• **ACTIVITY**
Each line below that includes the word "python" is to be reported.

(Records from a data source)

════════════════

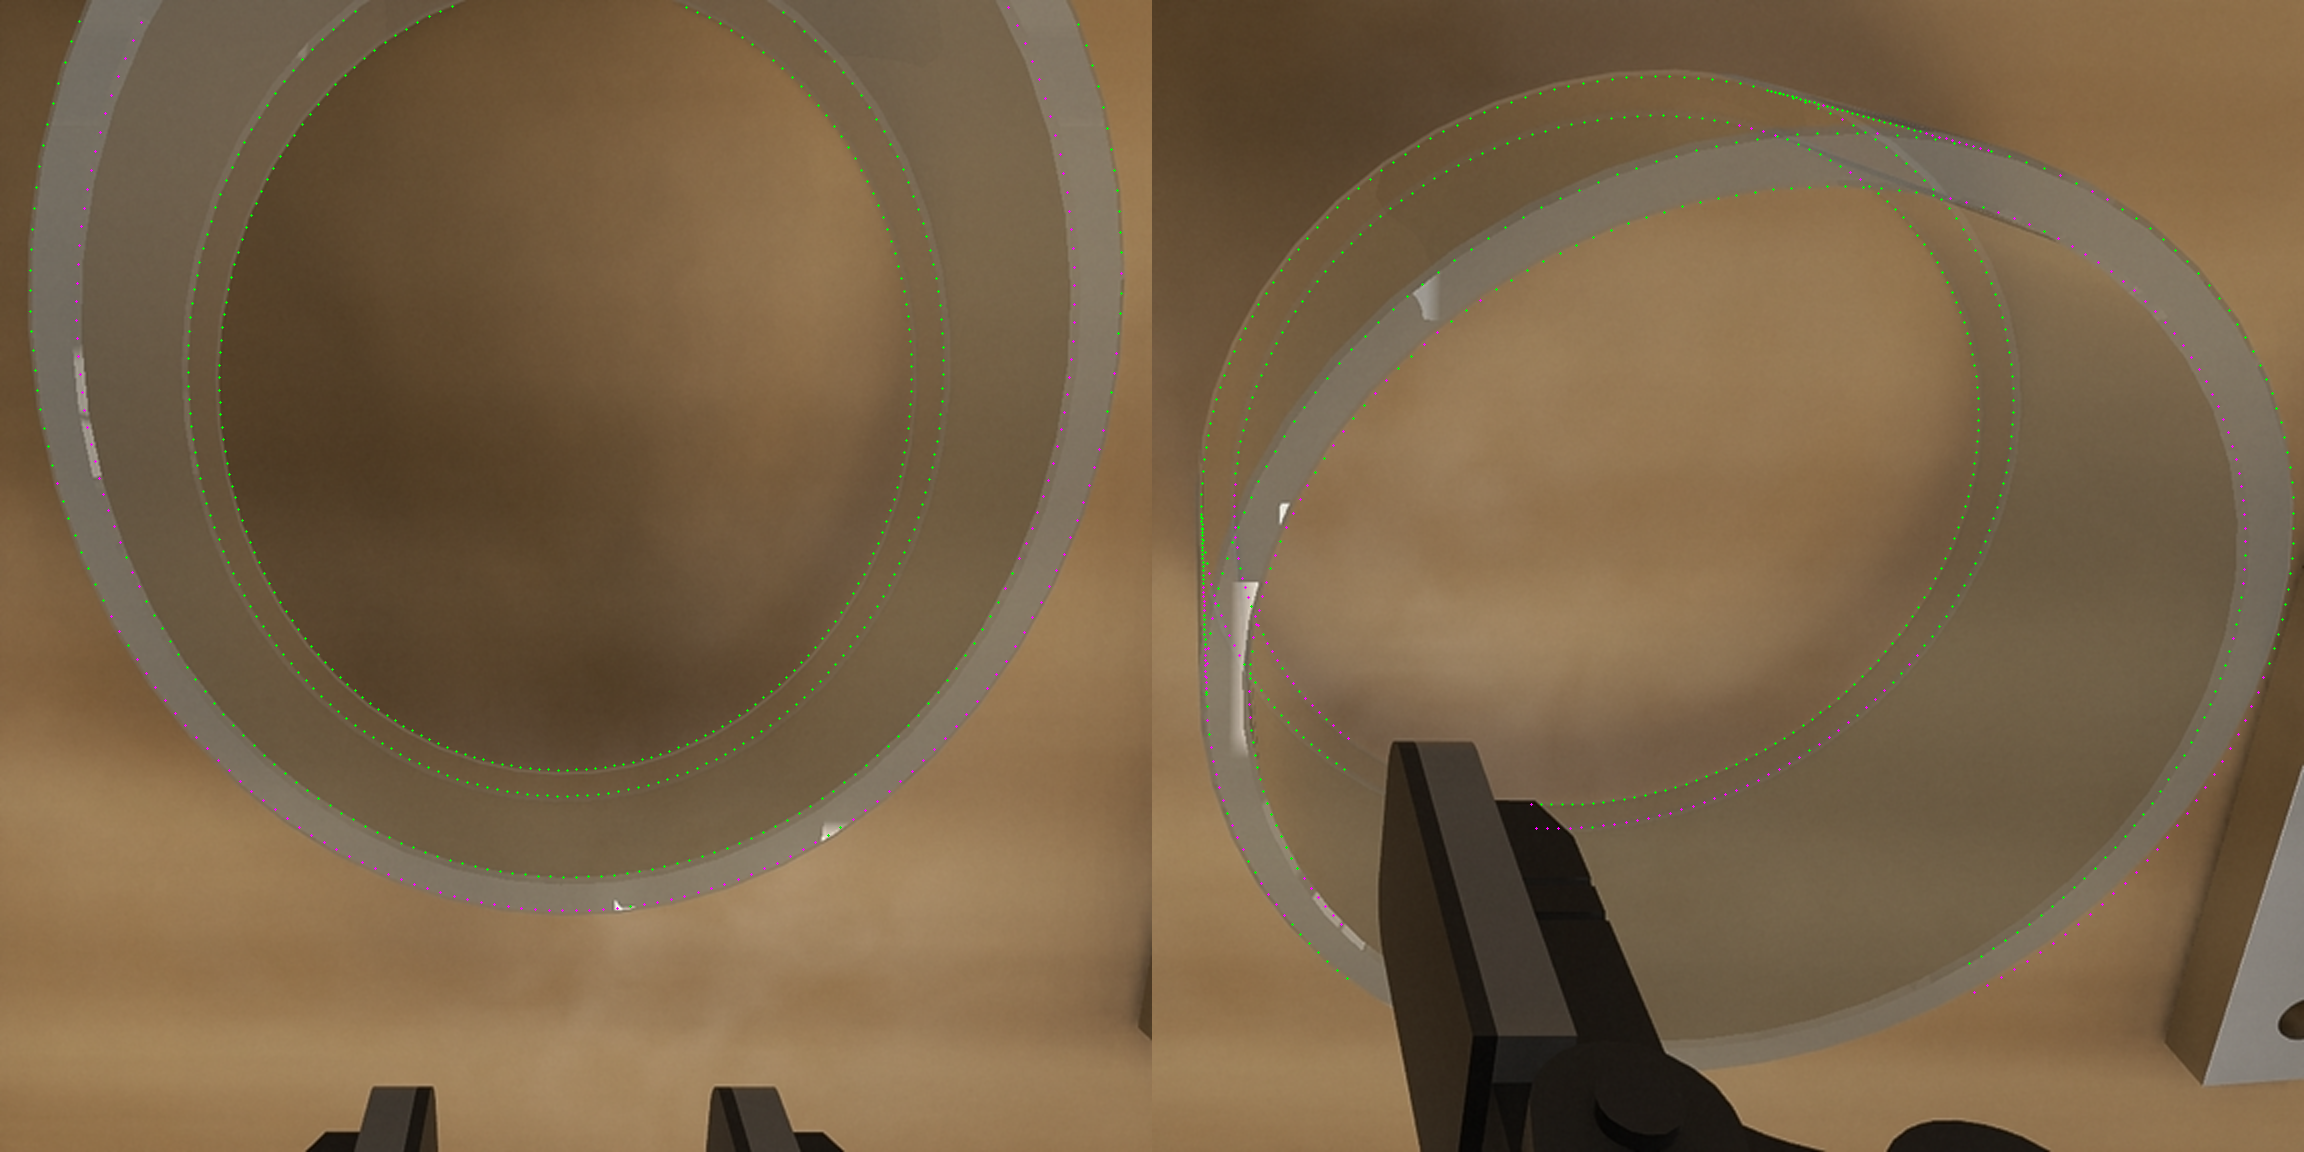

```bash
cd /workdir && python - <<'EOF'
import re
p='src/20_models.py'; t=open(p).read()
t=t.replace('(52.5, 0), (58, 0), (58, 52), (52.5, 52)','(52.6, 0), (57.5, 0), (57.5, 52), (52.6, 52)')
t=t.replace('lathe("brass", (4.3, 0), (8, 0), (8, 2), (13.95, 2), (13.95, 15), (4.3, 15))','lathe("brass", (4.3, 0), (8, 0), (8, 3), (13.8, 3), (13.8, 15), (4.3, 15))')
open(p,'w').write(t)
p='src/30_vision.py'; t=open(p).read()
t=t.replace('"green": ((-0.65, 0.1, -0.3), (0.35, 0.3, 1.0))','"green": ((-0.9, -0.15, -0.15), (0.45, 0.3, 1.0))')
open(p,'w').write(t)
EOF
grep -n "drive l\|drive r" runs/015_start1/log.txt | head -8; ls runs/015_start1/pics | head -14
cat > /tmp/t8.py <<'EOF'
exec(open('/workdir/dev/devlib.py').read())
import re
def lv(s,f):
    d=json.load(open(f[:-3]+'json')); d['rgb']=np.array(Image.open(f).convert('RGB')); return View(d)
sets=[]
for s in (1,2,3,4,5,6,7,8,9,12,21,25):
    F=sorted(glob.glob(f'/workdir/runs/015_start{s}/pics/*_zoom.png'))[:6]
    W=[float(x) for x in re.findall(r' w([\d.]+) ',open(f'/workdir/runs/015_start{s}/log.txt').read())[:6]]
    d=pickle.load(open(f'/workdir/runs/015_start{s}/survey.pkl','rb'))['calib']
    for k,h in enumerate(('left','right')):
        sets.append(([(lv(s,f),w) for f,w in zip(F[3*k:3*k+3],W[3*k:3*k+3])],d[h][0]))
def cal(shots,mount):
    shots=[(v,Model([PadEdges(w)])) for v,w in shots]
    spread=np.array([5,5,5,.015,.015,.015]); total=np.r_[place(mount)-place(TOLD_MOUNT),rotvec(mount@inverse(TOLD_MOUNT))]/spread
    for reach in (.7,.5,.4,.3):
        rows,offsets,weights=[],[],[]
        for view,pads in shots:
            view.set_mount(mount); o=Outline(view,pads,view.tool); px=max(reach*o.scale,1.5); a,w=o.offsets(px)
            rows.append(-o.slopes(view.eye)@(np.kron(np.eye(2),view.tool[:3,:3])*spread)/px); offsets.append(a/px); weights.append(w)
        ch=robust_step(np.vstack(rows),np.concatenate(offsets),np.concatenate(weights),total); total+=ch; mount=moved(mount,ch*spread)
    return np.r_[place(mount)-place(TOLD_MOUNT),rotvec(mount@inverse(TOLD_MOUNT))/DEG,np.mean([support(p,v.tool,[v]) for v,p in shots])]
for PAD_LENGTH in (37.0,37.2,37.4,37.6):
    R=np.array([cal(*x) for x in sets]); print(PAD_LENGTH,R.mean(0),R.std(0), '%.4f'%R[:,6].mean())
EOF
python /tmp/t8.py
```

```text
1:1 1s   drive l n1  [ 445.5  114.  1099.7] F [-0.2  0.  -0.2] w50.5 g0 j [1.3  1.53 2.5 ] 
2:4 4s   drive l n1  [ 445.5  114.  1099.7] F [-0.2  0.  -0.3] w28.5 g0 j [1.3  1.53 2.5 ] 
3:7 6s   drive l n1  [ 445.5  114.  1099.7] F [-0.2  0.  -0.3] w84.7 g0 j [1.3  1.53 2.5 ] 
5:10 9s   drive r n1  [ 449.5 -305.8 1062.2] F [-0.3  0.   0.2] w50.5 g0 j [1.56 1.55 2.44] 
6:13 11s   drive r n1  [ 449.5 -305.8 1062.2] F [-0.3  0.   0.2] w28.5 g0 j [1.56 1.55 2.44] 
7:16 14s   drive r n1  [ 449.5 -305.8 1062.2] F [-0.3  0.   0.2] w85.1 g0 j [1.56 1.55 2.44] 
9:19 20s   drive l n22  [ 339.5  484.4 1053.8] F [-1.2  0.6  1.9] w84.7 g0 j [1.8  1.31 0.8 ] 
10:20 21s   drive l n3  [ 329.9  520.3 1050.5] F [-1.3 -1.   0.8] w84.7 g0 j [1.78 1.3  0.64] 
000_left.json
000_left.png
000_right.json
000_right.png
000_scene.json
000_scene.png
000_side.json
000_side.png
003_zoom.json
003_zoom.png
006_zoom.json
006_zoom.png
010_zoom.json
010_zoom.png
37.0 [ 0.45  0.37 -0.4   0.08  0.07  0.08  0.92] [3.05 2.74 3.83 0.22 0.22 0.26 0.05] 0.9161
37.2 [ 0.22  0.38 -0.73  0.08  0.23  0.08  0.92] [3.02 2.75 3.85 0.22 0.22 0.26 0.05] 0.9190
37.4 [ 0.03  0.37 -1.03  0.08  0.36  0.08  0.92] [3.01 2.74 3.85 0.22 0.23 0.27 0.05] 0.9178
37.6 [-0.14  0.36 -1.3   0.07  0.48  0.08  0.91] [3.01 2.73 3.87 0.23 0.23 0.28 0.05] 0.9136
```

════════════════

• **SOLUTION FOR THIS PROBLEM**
cd /workdir && python - <<'EOF'
python /tmp/t8.py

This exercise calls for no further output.